Irongrl
On Saturday evening, we had to put our beloved Black Lab Shadow to sleep.  I feel like my heart has shattered into a million tiny pieces.  I'm also second guessing all the decisions we made that day. 

Shadow was going to be 13 in August. Because of her age, we knew this day was coming sooner rather than later but this was so sudden.  On Friday night, Shadow was out in the yard chasing after our teenage boys.  I suppose this was her last gift to them as this is one of the final memories they will have of her.  In the middle of the night she started panting.  When we all got up Saturday morning she went outside to do her business like normal but refused to eat breakfast and had a hard time getting up the stairs back into the house.  We made her favorite, scramble eggs, to see if she would eat but she refused.  All morning, we noticed that she was not walking normally and seemed to have problems supporting her weight.  As the day went on she seemed so lethargic.  At 2pm we thought it would be best to take her to the Animal ER.  She didn't even raise her head when we got her collar out to take her and she wouldn't walk so my husband had to carry her.  They checked her in and took some vitals.  She had a temperature of 105.  The vet decided to admit her and give her IV fluids to help her feel better and reduce the fever and do some more testing with the thought that the source of the fever was infectious.  Shadow got up to come say goodbye to us before we left for home.  They called around 6pm to say none of the blood tests showed anything and neither did a urine test,  They did manage to get her to eat supper and had her up and walking At 8pm that night we got a call saying they had done an ultrasound on Shadow and the she had a 16 inch tumor of her liver.  She could stay overnight and they would have the surgeon look at her in the morning but due to the size of the tumor the surgery would be very difficult and wouldn't buy her much time if it was successful at all.  My husband agreed to wait until morning to have the surgeon look at her.
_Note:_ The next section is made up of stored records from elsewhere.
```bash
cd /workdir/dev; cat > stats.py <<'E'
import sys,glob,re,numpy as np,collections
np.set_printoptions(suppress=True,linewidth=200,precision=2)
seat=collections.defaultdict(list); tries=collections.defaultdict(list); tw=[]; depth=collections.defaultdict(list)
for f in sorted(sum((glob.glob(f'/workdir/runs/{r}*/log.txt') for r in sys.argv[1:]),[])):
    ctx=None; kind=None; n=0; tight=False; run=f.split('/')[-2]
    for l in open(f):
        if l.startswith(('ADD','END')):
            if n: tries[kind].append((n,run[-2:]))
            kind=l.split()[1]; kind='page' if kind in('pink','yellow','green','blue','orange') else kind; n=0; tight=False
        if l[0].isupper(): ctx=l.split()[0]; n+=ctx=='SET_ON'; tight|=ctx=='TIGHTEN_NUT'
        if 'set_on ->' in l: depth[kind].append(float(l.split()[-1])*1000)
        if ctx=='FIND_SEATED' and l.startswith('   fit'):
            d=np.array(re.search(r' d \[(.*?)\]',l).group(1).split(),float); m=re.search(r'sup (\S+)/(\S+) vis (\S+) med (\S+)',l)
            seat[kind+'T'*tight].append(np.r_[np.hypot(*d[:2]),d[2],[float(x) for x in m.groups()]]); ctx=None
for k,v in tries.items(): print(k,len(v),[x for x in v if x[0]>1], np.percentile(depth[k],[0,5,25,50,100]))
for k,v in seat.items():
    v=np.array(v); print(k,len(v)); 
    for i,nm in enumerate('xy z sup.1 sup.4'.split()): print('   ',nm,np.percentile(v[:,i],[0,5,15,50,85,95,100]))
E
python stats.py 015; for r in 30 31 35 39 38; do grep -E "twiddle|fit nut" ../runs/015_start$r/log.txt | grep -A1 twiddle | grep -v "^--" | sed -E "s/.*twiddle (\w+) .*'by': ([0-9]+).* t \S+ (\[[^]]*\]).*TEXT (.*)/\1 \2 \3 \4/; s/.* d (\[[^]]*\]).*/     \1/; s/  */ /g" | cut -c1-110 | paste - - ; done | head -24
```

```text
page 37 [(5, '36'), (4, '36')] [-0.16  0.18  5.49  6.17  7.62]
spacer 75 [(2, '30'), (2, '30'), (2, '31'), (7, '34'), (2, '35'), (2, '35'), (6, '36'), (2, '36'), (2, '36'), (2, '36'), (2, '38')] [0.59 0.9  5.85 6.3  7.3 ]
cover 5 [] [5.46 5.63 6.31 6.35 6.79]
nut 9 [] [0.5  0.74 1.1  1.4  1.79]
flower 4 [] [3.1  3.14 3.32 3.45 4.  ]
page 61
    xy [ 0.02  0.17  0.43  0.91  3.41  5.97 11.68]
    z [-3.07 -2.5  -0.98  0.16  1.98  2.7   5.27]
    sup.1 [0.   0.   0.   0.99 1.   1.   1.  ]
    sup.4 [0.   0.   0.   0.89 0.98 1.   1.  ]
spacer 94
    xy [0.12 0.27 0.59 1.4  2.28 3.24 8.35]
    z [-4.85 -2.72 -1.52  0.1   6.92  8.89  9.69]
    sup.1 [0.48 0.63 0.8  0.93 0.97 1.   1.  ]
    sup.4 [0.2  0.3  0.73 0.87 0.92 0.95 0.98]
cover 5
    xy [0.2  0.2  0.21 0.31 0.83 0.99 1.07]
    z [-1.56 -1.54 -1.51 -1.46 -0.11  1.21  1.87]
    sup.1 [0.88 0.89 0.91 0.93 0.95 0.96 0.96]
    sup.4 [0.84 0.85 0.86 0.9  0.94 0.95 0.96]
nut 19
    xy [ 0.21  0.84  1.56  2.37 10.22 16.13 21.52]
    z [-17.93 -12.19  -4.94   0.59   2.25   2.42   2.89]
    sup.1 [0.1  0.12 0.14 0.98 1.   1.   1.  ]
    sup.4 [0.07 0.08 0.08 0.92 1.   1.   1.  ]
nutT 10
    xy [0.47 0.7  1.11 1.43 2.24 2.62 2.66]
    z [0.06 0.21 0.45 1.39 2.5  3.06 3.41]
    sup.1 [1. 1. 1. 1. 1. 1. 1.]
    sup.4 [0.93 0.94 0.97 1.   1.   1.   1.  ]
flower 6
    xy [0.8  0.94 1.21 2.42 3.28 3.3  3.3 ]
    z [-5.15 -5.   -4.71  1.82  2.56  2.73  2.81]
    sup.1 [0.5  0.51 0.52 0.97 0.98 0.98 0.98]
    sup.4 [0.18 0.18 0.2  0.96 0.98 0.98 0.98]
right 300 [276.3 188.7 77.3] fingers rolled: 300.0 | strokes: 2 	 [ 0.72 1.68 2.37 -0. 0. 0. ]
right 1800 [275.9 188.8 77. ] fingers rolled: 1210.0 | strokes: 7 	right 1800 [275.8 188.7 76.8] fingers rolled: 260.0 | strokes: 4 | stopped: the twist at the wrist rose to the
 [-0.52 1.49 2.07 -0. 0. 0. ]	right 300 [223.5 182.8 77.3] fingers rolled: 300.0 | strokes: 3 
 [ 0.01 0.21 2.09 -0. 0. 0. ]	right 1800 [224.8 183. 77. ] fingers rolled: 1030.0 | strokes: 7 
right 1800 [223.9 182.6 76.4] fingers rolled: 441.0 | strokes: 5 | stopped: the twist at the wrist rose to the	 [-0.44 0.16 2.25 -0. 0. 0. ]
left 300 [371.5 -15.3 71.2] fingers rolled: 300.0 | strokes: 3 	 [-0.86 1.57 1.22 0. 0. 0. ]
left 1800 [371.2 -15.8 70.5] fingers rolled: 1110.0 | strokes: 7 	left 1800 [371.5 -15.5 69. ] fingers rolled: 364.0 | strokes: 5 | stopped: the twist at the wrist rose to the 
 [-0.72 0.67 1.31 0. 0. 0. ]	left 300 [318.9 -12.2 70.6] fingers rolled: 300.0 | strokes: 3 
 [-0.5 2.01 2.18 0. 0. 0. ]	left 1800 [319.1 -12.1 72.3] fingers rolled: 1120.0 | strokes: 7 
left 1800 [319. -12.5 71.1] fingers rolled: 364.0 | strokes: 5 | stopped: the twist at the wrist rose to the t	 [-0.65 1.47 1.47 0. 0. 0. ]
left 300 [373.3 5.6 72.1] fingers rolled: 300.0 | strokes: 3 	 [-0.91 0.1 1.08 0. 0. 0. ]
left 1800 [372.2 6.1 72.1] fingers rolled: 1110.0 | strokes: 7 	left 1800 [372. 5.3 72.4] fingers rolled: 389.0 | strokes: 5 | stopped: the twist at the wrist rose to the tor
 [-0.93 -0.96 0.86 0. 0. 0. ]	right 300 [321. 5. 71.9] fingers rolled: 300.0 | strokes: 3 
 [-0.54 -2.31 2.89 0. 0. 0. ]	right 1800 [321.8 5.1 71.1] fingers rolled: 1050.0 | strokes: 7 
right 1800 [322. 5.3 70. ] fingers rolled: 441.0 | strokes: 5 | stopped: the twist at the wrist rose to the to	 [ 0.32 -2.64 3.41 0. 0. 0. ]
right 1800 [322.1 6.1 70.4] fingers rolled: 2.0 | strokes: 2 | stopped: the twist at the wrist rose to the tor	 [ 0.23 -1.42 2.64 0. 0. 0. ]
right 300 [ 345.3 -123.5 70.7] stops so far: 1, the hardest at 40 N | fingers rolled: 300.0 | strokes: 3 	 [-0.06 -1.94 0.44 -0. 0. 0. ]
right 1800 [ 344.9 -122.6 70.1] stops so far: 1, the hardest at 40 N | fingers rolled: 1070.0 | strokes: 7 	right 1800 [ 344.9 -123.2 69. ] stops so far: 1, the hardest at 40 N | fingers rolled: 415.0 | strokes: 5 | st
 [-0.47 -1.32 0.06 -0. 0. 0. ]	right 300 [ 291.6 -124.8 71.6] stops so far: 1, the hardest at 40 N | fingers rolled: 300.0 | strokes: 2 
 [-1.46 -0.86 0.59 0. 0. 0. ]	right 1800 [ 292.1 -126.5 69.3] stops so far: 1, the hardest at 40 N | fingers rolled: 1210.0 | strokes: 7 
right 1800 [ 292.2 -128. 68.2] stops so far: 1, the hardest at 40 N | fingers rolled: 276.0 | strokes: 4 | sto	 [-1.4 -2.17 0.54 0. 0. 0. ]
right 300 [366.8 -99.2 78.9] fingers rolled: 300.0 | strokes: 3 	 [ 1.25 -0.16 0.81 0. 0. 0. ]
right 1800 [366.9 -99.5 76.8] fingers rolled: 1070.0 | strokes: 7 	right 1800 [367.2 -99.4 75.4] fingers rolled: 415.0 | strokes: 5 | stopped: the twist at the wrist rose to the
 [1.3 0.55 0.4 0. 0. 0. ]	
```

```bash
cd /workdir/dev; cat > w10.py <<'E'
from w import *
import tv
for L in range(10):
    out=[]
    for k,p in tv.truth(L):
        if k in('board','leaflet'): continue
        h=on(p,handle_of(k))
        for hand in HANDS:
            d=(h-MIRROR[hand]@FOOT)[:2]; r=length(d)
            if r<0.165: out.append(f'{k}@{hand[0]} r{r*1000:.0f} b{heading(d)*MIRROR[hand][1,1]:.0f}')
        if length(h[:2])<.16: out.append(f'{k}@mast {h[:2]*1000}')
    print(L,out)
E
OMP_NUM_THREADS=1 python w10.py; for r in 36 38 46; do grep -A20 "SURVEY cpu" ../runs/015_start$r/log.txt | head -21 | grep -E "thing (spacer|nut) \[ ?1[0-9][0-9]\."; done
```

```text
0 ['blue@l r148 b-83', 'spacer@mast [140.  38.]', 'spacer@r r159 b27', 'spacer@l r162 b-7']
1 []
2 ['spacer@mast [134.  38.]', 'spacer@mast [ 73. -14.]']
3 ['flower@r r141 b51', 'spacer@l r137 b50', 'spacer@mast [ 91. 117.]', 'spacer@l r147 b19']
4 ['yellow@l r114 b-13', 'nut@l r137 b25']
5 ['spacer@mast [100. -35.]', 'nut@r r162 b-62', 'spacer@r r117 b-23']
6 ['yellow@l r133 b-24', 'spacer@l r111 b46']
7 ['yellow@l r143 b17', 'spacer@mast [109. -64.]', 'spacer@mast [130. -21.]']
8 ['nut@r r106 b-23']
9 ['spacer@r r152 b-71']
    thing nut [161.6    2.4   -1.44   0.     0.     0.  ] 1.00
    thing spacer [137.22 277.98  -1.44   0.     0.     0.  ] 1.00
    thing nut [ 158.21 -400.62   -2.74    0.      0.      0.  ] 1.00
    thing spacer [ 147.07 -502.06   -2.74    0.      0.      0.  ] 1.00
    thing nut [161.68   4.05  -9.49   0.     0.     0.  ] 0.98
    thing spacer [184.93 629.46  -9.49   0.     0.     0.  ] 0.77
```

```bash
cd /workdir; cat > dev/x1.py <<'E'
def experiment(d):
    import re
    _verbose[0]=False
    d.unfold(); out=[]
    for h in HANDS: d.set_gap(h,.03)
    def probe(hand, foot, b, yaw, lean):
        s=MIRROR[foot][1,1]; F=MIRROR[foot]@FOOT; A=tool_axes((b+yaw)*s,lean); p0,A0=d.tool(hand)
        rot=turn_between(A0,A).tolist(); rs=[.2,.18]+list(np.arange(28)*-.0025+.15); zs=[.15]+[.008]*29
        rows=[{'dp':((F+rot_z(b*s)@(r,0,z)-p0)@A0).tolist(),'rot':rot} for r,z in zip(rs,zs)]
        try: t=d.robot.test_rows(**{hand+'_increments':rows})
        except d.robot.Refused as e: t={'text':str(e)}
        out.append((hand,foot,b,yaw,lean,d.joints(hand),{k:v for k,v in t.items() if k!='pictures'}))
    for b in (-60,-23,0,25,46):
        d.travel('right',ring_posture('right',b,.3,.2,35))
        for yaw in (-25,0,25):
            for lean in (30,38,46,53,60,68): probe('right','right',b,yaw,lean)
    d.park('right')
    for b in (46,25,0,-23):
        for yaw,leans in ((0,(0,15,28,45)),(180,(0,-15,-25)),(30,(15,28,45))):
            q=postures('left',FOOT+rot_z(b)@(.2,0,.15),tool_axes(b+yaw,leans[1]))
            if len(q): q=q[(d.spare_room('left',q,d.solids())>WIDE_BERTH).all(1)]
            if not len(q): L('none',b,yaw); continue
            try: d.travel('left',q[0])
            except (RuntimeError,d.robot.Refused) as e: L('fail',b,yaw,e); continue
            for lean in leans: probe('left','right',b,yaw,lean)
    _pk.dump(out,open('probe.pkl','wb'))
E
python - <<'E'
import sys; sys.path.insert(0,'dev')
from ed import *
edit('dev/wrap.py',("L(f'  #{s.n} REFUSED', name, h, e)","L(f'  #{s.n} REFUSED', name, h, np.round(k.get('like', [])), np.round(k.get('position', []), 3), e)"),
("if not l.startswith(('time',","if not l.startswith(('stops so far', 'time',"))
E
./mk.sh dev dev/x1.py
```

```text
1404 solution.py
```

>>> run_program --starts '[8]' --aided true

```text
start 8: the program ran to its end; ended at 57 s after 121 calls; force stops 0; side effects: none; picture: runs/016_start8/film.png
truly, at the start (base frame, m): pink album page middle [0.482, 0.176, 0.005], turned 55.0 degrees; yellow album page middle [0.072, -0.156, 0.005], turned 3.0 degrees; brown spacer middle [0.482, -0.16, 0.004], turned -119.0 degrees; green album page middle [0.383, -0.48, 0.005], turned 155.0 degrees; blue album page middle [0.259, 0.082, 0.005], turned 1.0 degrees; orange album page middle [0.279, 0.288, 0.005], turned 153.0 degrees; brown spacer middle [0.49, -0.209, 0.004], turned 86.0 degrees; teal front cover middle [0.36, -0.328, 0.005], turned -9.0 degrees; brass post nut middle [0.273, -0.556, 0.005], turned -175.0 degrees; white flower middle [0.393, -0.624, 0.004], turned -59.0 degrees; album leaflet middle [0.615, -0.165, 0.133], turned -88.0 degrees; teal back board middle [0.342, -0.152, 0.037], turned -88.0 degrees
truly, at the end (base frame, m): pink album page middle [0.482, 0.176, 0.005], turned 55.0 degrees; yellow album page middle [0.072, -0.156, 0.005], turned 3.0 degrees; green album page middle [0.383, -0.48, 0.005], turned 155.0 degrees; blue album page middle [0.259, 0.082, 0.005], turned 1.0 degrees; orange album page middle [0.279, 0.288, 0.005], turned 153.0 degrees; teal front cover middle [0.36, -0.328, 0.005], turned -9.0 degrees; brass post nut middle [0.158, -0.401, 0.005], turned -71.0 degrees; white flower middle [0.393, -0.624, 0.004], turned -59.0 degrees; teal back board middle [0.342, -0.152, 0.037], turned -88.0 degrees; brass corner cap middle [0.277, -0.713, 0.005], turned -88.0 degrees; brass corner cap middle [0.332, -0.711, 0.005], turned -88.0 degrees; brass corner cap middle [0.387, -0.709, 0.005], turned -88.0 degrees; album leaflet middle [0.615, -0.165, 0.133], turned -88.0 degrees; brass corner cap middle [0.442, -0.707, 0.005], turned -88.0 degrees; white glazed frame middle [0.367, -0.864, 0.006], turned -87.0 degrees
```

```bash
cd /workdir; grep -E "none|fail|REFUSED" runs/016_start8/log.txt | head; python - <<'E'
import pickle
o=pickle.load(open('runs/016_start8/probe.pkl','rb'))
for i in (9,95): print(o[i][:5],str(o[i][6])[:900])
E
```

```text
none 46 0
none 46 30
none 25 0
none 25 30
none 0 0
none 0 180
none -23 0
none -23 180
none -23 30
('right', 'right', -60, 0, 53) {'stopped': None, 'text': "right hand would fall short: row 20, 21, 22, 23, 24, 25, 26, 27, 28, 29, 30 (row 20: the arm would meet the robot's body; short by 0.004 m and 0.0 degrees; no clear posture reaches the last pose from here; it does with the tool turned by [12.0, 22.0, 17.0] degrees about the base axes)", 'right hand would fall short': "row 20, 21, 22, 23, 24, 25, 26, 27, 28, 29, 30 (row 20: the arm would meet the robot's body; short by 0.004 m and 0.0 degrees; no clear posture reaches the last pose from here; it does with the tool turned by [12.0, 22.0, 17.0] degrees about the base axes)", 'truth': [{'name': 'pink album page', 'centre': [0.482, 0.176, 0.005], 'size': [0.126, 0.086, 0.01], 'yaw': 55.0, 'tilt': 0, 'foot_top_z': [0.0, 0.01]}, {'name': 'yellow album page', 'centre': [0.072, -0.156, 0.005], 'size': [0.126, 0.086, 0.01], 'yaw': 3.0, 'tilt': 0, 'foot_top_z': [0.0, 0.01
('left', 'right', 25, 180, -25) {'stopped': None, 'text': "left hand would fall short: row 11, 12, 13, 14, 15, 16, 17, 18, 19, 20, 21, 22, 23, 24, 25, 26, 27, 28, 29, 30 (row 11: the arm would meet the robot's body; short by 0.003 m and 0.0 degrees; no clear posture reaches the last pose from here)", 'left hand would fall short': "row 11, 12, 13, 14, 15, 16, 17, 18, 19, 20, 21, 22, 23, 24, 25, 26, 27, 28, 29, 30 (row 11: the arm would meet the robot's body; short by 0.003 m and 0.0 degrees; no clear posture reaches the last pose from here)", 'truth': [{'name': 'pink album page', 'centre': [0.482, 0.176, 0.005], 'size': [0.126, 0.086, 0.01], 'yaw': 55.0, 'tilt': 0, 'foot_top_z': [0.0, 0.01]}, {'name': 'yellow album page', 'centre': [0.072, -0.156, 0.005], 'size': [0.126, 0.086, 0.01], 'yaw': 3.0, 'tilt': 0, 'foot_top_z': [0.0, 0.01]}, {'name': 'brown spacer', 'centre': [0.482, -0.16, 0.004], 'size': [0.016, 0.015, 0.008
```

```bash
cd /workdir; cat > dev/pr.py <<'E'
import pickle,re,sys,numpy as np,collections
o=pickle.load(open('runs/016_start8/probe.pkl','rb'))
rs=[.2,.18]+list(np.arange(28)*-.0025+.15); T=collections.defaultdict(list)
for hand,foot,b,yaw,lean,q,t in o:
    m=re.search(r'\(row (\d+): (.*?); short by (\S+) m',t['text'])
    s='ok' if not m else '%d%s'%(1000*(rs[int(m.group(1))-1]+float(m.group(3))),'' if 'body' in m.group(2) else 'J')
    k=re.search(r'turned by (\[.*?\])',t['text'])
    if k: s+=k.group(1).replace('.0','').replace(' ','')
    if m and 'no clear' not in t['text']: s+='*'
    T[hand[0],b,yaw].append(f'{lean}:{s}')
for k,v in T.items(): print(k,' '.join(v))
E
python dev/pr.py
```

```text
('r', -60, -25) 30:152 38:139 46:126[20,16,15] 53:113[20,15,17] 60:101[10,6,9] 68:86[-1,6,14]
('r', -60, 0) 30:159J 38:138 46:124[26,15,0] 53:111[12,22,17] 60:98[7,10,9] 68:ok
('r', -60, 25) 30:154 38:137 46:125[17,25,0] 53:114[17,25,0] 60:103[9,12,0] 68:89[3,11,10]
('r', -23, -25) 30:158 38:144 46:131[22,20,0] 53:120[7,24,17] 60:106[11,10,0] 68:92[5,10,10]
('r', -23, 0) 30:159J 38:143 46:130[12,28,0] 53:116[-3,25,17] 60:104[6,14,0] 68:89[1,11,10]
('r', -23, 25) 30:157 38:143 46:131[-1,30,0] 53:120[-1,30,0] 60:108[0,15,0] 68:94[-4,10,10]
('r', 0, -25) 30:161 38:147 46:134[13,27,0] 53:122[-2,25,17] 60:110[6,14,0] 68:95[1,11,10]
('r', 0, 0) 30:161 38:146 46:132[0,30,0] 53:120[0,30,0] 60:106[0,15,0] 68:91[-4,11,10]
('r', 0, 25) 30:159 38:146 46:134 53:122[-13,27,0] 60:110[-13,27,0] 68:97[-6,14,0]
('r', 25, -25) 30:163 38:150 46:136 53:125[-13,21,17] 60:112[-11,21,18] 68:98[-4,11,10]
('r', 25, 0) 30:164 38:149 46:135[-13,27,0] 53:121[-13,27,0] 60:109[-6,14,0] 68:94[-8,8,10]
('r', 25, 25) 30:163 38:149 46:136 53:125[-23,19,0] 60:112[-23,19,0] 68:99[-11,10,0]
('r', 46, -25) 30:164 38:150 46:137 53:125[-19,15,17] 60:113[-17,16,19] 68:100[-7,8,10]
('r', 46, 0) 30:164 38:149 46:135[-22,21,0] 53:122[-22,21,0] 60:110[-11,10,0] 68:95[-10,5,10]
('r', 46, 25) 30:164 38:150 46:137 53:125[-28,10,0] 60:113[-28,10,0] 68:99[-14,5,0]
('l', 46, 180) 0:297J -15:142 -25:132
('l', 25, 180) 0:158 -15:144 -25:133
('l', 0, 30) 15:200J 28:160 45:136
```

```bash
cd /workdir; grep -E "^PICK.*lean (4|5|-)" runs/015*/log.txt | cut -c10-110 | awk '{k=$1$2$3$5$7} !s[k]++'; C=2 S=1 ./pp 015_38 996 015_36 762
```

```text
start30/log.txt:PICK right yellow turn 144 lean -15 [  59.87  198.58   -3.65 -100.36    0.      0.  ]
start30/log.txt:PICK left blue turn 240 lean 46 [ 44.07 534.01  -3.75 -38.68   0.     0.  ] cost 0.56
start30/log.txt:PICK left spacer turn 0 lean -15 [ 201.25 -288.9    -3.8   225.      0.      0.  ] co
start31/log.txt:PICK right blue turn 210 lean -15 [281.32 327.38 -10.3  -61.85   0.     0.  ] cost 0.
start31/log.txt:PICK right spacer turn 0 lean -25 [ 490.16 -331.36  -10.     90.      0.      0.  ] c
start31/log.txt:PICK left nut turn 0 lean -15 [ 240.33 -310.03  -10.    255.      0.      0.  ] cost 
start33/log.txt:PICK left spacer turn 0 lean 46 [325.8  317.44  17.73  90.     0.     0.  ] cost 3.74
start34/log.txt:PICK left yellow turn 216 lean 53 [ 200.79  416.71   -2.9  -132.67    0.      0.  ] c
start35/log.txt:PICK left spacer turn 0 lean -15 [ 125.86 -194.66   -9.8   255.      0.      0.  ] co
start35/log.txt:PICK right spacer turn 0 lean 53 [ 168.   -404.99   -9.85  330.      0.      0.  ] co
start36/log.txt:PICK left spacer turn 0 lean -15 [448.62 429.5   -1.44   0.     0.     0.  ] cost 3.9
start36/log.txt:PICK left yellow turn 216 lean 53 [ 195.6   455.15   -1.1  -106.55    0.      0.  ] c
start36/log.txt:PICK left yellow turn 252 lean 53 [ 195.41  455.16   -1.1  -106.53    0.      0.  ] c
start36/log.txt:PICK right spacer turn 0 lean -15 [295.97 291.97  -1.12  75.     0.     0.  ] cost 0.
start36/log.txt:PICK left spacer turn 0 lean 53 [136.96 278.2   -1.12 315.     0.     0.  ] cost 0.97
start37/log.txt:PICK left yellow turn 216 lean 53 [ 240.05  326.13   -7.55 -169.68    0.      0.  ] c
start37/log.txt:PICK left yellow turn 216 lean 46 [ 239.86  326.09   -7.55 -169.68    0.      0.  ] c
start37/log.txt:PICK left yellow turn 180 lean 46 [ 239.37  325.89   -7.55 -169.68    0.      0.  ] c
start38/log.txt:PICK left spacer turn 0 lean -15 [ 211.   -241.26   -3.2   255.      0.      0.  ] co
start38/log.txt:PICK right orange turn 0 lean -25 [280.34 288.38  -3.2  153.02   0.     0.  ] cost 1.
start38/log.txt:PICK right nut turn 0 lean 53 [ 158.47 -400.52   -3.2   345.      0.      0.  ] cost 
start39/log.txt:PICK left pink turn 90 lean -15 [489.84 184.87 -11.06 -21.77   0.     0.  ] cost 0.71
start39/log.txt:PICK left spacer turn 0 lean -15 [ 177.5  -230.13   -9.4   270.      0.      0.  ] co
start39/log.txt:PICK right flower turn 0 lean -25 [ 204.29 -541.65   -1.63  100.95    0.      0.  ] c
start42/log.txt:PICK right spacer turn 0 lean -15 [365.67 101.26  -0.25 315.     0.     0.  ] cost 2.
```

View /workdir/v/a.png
After discussing it with my husband we decided it would be best to put her to sleep on Sunday morning.  She would only last a couple of days without treatment and didn't want to put her through a horrible surgery.  After more discussion, I couldn't stand the thought of Shadow spending the night in the hospital hooked up to IV's.  It was a big, scary, strange place away from us and she was very ill.  I wanted to have her put to sleep that night to release Shadow from her pain.  My husband agreed and the whole family went to the Animal Hospital around 10 to put Shadow to sleep. They showed us into a quiet comfy room and we got to spend time with Shadow.  We could have spent hours trying to say goodbye.  After an hour we decided it was time and Shadow crossed Rainbow Bridge with all of us petting her and talking to her. 
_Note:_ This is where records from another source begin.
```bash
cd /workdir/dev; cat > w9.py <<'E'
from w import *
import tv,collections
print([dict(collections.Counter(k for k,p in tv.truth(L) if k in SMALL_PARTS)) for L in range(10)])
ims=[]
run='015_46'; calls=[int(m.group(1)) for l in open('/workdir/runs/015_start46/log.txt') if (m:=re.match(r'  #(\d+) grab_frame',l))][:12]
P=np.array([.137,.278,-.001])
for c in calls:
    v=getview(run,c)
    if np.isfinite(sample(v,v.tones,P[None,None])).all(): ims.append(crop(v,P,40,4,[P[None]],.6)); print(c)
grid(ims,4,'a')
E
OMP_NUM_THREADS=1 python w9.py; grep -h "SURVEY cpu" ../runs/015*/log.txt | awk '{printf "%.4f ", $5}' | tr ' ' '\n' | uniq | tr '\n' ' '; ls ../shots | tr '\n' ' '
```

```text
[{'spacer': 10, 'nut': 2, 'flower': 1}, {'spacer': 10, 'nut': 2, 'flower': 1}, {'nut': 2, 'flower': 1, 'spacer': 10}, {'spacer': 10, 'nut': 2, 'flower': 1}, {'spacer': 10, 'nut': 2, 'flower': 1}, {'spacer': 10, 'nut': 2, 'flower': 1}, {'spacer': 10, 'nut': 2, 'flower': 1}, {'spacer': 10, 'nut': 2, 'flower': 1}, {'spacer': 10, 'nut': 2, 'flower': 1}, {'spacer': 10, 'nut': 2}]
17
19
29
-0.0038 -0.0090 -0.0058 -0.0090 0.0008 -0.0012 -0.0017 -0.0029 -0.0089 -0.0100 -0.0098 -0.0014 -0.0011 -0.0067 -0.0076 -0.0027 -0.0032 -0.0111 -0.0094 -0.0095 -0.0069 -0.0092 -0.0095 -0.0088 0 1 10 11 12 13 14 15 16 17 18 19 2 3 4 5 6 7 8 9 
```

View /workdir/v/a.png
Part of me is glad that she was only sick for the last couple of hours of her life.  Up until her last day she was eating well, playing with the kids and laying on the couch getting her belly rubbed.  The suddenness of her death has knocked the wind out of us.  I'm questioning the decision to have her put down, as well as doing it on Saturday night instead of waiting until Sunday.  The grief is crushing.  I've been trying to hold it together for the sake of the kids but when I'm alone all I can do is cry and look at her pictures.  I know in time the sadness will be replaced by the happy memories but a lot of people don't understand the sadness I feel for something they saw as "just a pet".



Quote 0 0
Dozer2007
I'm so sorry for your loss. I lost my baby last Friday. His illness was a shock. I too find it hard to keep it together for my kids. I loved him fiercely. I don't think many people can understand the depth of our pain. I couldn't make it into work today.
I'm sending you love and light.
Michelle
Quote 0 0
NormaT
Dear Irongrl,

Shadow looks so lovely. It's so hard to let them go and so easy to torment ourselves with all the questions of did I do the right thing,? should I have waited longer etc.

We made the difficult decision to have our boy Spike put to sleep on 18th February.  He was 13 and he wasn't in any immediate danger but he sure had gone downhill and his quality of life was poor. We don't know what might have been happening inside him as he had an ultrasound which suggested some masses but we didn't want to put him through any invasive procedures. Like Shadow he was finding it increasingly difficult to get around and sometimes couldn't get up. He wasn't eating as normal and was panting and whimpering.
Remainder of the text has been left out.